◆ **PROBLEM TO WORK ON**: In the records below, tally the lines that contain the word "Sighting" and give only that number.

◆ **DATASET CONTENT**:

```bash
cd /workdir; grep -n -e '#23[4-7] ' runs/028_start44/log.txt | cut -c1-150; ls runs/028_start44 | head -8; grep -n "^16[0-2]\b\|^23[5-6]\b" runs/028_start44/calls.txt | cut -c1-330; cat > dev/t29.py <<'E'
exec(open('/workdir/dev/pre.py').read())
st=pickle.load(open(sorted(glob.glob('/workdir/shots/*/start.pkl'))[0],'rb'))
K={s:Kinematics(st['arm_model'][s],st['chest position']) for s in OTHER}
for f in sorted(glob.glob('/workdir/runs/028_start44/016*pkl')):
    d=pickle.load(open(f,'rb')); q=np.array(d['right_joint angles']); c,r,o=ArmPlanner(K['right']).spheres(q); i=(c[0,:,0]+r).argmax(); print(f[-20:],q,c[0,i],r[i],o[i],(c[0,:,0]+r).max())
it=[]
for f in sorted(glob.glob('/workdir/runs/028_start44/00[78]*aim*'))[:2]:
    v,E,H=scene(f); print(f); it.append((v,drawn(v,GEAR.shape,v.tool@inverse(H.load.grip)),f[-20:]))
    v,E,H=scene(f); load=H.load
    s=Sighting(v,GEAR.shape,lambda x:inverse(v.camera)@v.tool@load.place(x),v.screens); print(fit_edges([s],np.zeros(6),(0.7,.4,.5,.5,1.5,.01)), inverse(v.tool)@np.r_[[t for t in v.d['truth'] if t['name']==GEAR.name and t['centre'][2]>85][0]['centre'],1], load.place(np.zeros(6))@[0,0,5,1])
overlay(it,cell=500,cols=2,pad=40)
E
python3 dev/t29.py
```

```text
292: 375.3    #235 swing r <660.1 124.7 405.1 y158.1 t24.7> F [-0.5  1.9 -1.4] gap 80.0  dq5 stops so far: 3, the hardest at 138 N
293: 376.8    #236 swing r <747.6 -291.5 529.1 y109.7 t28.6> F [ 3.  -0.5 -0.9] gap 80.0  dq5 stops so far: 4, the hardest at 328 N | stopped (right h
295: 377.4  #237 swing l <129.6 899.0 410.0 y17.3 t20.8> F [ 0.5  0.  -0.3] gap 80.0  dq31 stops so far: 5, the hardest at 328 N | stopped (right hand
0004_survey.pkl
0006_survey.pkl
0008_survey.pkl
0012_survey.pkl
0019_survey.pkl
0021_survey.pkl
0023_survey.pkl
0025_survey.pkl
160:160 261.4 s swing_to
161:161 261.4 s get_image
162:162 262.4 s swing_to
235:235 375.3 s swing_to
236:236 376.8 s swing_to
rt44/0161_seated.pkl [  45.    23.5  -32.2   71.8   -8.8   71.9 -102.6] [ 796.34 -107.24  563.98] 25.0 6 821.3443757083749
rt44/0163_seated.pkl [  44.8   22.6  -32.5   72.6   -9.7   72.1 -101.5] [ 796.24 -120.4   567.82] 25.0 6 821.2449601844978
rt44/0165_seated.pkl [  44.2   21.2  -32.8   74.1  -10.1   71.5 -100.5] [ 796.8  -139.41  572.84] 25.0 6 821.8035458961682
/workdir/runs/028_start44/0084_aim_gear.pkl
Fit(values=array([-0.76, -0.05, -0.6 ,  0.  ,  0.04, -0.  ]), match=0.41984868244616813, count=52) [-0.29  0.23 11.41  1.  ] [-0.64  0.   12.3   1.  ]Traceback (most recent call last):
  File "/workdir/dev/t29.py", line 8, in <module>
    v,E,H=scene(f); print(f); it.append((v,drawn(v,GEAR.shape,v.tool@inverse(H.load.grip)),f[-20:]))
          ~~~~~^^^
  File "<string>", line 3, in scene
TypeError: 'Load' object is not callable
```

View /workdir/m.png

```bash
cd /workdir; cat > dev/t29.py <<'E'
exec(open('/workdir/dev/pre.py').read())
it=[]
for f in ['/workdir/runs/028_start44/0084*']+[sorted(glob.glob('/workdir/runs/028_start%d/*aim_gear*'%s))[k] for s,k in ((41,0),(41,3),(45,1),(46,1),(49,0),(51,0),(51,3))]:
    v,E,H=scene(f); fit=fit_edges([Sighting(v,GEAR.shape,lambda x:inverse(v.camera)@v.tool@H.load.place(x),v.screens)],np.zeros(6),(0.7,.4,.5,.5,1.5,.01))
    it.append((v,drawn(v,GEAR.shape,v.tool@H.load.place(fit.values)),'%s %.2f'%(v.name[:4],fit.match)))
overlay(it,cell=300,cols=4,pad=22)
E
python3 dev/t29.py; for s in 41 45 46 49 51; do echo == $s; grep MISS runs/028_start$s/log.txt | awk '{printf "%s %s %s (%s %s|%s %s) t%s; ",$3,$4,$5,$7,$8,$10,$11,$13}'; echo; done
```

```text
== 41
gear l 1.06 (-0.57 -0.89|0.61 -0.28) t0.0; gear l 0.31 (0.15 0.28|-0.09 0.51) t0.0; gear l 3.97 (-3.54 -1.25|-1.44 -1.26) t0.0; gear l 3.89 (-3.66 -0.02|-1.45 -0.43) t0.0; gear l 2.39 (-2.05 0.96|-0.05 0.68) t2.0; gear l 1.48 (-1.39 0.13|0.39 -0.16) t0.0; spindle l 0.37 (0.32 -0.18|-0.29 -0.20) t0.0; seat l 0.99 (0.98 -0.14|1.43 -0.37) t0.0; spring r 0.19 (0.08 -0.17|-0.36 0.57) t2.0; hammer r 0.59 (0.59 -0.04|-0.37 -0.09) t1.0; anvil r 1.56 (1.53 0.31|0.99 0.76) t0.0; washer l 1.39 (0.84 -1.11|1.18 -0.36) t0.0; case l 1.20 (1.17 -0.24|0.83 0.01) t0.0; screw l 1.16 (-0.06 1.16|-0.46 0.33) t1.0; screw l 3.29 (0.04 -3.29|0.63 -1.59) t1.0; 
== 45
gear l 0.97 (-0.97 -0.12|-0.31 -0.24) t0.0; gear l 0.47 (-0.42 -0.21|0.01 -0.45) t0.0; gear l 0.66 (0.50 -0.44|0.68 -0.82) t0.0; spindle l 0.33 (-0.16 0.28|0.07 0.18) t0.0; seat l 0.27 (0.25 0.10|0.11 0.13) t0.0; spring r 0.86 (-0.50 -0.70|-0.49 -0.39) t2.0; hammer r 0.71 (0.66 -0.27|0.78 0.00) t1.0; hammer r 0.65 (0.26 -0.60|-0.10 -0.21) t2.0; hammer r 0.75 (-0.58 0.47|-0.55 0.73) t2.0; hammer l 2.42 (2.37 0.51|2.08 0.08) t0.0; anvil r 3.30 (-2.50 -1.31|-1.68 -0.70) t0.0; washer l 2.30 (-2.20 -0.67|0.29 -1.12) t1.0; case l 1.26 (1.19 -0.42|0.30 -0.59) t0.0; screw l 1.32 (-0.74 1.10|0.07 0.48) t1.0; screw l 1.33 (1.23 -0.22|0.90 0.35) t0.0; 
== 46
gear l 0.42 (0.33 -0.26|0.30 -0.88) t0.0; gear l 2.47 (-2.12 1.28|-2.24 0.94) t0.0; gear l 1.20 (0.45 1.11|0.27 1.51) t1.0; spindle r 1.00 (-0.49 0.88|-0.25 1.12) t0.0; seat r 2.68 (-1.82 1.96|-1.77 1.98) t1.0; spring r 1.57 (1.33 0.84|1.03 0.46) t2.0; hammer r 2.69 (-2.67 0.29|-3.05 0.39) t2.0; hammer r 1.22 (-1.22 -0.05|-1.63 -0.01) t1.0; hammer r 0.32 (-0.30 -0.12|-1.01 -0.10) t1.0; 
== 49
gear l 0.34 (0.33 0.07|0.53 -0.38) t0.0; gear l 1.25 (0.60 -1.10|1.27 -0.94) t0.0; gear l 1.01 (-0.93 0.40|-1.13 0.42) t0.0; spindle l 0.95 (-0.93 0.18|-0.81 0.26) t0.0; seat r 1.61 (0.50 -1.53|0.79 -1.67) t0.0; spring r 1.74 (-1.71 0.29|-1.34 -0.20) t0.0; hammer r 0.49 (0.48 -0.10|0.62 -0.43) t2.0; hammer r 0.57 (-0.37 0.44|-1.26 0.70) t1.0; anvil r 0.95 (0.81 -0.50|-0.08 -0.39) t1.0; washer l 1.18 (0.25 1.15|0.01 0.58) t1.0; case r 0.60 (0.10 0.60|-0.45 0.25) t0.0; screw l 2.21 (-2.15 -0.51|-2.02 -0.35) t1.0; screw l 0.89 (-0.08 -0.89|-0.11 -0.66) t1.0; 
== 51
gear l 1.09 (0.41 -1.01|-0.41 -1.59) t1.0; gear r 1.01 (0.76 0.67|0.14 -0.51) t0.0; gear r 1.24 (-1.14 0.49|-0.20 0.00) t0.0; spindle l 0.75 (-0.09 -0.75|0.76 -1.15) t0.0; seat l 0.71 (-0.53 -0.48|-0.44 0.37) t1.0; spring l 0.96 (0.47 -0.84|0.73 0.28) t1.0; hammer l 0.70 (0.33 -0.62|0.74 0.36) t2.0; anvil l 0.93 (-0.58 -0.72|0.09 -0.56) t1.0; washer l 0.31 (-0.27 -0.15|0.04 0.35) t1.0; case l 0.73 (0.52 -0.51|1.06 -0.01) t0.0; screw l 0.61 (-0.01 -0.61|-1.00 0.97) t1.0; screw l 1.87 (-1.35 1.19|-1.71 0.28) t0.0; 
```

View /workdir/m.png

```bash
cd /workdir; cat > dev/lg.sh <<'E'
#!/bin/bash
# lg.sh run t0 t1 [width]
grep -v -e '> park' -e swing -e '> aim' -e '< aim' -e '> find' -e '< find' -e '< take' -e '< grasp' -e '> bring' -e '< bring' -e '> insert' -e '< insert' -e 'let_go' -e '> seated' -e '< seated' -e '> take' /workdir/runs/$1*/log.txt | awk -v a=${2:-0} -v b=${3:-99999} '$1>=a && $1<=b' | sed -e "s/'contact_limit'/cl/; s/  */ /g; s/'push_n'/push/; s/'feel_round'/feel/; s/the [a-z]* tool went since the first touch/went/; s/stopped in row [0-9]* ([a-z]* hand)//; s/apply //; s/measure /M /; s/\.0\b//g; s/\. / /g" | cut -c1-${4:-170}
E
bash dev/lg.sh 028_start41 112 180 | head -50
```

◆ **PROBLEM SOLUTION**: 2